6. - Escluso che il rito imposto dalla legge impugnata violi il principio di eguaglianza e che la sua disciplina contrasti con precetti costituzionali, appare priva di fondamento la tesi che esso si risolva in un limite ed in un ostacolo alla libertà di stampa e si ponga perciò in contrasto con l'art. 21 Cost. (ord. n. 129 del 1971) o, nello stesso tempo, con questo e con l'art. 33 Cost. (ord. n. 129 del 1972).

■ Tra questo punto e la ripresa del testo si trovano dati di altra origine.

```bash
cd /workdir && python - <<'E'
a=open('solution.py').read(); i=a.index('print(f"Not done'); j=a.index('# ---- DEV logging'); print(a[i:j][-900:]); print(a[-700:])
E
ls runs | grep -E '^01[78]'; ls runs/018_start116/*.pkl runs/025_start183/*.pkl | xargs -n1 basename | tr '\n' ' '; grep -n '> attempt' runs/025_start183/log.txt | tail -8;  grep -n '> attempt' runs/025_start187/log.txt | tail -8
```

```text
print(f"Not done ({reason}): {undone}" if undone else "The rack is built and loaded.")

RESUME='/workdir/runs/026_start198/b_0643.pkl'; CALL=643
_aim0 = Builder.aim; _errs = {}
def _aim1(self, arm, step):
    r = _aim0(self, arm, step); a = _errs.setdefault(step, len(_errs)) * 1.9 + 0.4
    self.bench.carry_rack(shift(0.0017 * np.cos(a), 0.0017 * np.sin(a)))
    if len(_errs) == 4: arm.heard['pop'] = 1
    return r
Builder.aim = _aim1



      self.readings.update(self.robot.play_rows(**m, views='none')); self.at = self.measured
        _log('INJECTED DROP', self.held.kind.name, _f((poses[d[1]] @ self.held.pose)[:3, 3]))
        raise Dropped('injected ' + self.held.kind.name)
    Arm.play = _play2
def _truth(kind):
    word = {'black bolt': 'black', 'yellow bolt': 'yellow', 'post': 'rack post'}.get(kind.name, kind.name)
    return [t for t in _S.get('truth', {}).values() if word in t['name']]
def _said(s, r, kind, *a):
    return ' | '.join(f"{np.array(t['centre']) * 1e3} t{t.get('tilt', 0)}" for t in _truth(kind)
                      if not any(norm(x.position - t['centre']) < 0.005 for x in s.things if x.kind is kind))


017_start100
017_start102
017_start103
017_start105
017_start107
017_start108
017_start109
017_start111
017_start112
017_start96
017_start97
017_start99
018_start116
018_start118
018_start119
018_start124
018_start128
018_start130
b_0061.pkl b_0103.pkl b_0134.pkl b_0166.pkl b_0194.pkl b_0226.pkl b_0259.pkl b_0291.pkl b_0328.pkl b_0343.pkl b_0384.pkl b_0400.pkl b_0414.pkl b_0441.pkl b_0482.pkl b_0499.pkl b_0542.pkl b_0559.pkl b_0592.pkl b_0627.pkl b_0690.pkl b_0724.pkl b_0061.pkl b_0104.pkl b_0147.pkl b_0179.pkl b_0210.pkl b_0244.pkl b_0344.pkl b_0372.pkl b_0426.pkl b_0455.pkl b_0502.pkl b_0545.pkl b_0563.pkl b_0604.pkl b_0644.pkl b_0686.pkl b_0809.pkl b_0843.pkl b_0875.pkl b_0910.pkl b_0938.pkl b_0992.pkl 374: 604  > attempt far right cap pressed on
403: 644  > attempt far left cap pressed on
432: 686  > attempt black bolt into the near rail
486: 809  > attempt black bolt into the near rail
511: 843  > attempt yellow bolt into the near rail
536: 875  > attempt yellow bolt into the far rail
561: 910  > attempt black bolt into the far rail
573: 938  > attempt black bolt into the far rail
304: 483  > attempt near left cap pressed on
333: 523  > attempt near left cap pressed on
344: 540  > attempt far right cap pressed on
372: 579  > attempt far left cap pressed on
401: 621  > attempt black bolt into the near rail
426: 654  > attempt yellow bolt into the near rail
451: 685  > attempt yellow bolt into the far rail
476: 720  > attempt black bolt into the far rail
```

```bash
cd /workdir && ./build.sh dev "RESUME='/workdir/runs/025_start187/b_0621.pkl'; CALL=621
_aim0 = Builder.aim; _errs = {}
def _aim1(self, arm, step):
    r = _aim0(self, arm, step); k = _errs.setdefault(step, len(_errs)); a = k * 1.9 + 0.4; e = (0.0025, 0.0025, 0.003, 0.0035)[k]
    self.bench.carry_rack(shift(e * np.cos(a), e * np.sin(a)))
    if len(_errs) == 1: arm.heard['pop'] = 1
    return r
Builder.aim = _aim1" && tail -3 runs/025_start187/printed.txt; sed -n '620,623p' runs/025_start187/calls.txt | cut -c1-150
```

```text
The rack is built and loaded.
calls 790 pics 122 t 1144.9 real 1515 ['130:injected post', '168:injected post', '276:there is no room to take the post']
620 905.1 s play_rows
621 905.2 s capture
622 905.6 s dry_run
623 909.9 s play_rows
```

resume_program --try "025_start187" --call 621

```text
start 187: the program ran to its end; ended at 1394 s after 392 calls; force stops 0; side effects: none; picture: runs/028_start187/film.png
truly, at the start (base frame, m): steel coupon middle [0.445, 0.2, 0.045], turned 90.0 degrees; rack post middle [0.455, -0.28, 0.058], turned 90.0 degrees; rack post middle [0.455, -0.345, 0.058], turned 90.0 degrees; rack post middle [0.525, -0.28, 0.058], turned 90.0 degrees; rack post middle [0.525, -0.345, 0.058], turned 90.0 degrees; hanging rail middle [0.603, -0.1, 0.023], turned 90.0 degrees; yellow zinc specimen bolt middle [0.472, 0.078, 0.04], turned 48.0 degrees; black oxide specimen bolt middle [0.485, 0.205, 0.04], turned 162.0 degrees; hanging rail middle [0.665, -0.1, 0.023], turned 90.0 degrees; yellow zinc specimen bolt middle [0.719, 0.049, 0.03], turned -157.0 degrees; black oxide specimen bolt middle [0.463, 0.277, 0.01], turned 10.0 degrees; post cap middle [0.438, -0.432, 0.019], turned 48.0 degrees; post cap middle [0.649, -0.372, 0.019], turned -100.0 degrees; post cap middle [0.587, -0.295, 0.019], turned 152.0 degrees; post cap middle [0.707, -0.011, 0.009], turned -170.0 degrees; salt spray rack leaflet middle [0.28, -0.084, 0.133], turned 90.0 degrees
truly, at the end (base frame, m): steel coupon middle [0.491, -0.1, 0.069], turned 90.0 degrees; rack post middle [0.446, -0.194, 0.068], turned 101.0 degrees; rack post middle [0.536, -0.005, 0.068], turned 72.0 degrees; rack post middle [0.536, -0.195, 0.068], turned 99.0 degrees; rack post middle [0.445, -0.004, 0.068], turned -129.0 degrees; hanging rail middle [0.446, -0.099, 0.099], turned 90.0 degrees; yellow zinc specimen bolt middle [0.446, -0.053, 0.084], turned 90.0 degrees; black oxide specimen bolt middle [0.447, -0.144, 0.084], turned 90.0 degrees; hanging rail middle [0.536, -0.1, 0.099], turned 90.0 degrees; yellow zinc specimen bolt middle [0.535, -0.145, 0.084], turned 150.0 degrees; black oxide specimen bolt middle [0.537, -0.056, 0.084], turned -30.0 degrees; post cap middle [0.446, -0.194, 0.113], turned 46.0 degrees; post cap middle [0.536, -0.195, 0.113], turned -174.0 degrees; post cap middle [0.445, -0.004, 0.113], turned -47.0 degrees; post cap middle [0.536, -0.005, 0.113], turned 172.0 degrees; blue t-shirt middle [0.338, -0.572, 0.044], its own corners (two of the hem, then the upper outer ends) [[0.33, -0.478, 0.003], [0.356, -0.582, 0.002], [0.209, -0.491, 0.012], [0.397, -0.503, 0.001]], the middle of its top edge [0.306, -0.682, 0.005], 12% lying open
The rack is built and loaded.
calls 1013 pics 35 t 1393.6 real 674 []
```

La Corte ha più volte affermato che la libertà di espressione del pensiero é fondamento della democrazia e che la stampa, considerata come essenziale strumento di quella libertà, deve esser salvaguardata contro ogni minaccia o coartazione, diretta o indiretta. Nel ribadire la piena validità di tale affermazione, la Corte non ritiene, tuttavia, che i principi costituzionali sui quali essa si fonda siano vulnerati dalla legge impugnata, giacché l'obbligatorietà del rito direttissimo per i reati commessi col mezzo della stampa non pone ostacolo alcuno alla libertà di questa. Non si tratta, infatti, né di un giudizio persecutorio né di una procedura sommaria e straordinaria. Se il legislatore - in un'epoca nella quale, contrariamente all'inesatta valutazione storica che si legge nell'ordinanza del tribunale di Ascoli Piceno, si avvertiva in tutta la sua urgenza l'esigenza di restituire alla stampa il ruolo che le compete in una libera società - ha scelto, nell'esercizio della sua legittima discrezionalità politica, una procedura che consenta l'immediato intervento del giudice del dibattimento e se, nell'ambito di tale procedura, al denunciato od al querelato viene assicurato pieno contraddittorio ed ampia possibilità di difesa, non é dato davvero di vedere in qual modo si realizzi la denunciata coartazione della libertà di stampa.

 

PER QUESTI MOTIVI

LA CORTE COSTITUZIONALE

 

dichiara non fondate le questioni di legittimità costituzionale dell'art. 21, terzo e quarto comma, della legge 8 febbraio 1948, n. 47 ("legge sulla stampa"), proposte dalle ordinanze indicate in epigrafe in riferimento agli artt. 3, 21, 24, 25, 33, 104 e 111 della Costituzione.

Così deciso in Roma, nella sede della Corte costituzionale, Palazzo della Consulta, il 5 dicembre 1972.

Giuseppe CHIARELLI – Francesco Paolo BONIFACIO

Depositata in cancelleria il 12 dicembre 1972.